Take a single car for example. Every part has to be designed by an engineering team. The truth is, most of the OEM companies DO NOT design and engineer most parts aside from the drivetrain. Big name engineering suppliers compete with each other to build the cheapest, and best performing component for OEM business. OEMs plain and simple just can not afford to own all the resources required to develop and engineer every component of a car. There are several seatbelt companies that design, assemble, and sell the seat belt assemblies to the OEMs. The seatbelt companies can be American, Japanese, German, etc. And let’s be clear, most of the profits made on parts goes to the engineering companies, not the people who install the parts at an assembly line. There are exceptions, like welders, who make 6 figures, but even then it isn’t true that assembly line workers make more money cumulatively tive than the engineering companies.

OEM assembly line factories do employ more people (in terms of number of jobs) than engineering companies, but did you know that most engineering companies also employ their own factories? Take a Bosch ABS system. When Toyota enters a contract with Bosch to build and design an ABS system, Bosch will not send a bunch of parts to Toyota, requiring them to assemble it in a factory. No, Bosch has their own factories that assemble the module, and then ship that module to Toyota for installation at the factory. Car parts are highly Modularized today. So buying a foreign assembled car can actually support American blue collar workers if the engineering company has factories in the US.
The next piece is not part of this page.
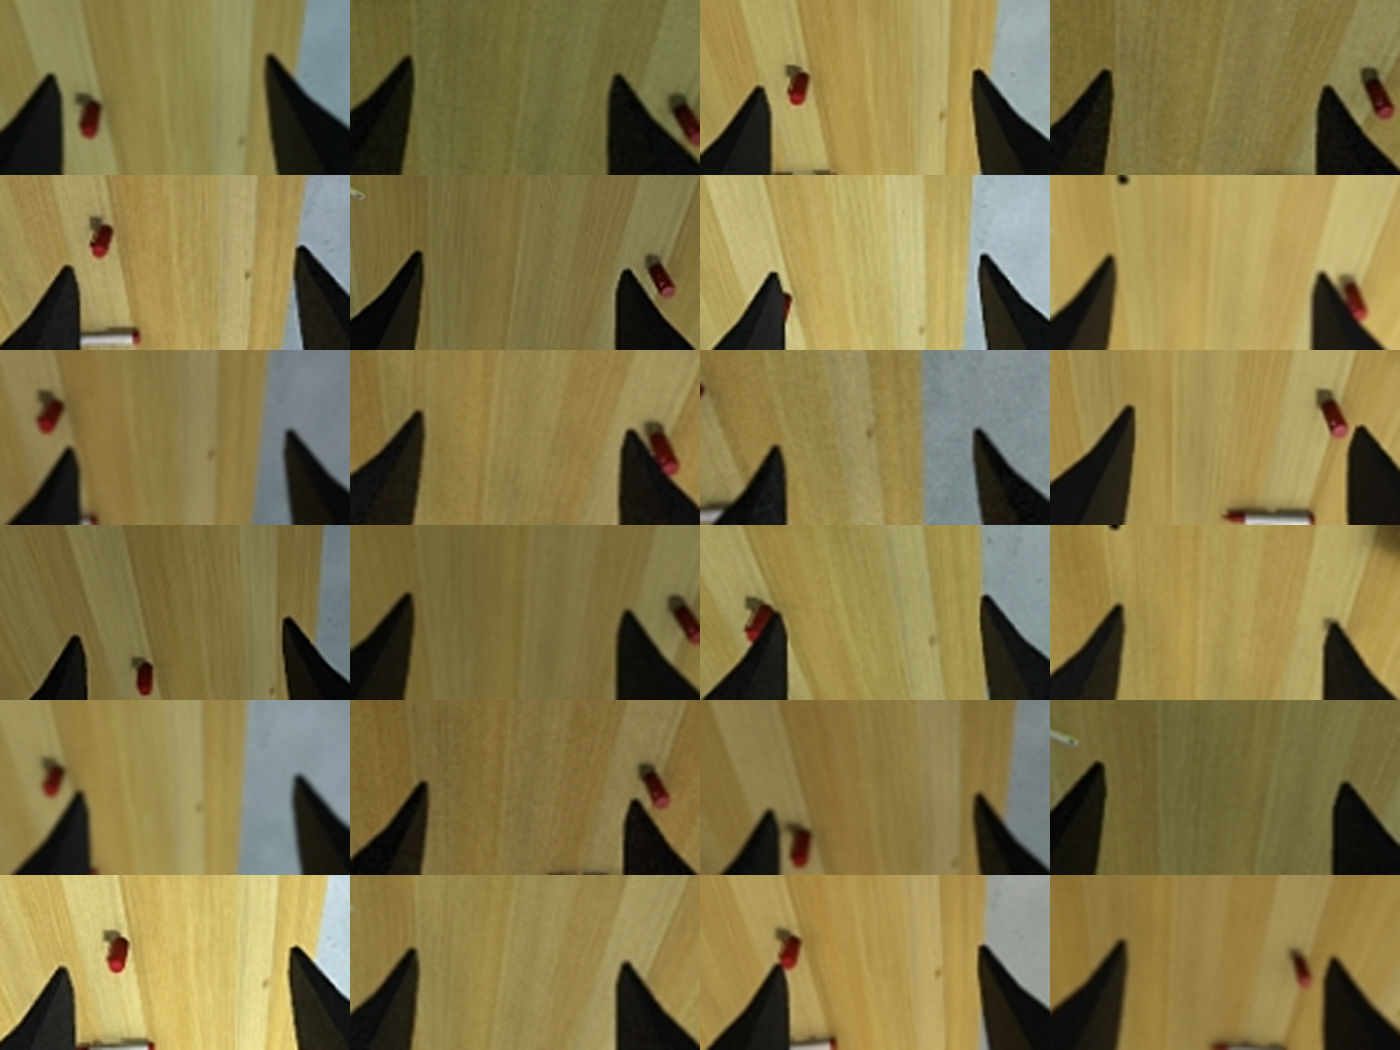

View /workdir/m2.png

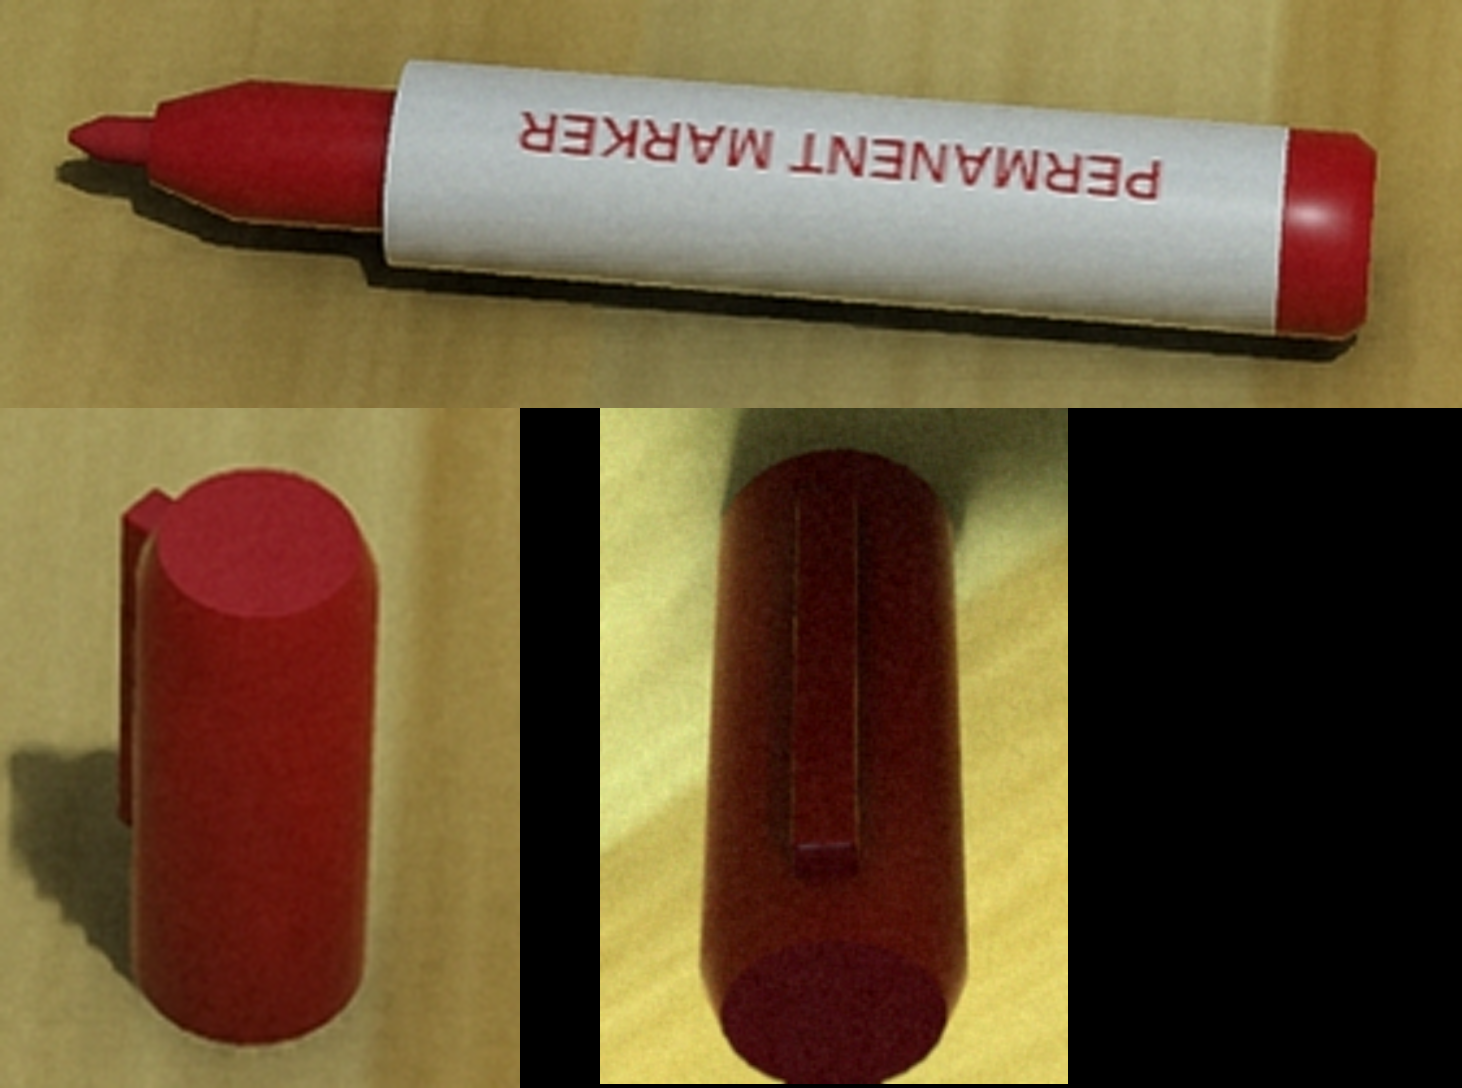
So global economy has made the “Support American jobs vs Foriegn profits” hard to really know, but the general trend I have noticed agrees with the poster above. American badge/foreign made supports America better than Foreign badge/American Made. But the degree to how much that helps America as a whole is hard to do without studying an OEMs part suppliers. I can say this though, If everyone stopped buying American Badge, the region most heavily devastated in terms of job loss numbers would be Michigan and Ontario/Canada area. If everyone stopped buying Japanese, Japan would be most heavily devasted. But the trickle down effects would be worldwide. It’s all a spectrum.

The economy is too hard to sum up in buying a Ford supports Americans better than a Toyota. But the odds are stacked against you if you think buying a Toyota supports America better than a Ford, because Engineering/R&D companies are largely localized near the OEM headquarters. But even though buying a GM or Ford helps my company the most (which is Japanese), I would just tell people to buy the better product, be it a foreign make or domestic. Competition has helped the big 3 make much better cars than 20 years ago. And we still need competition to improve. But ultimately, buying a new car keeps the industry alive. So buy whatever you want. Buying new will keep the OEMs and their suppliers alive, while buying used will keep mechanics and aftermarket suppliers alive.

As for my preference, I go with Domestic badge/Foreign made. But of course American badge/American made is the best hands down for keeping profits in the states.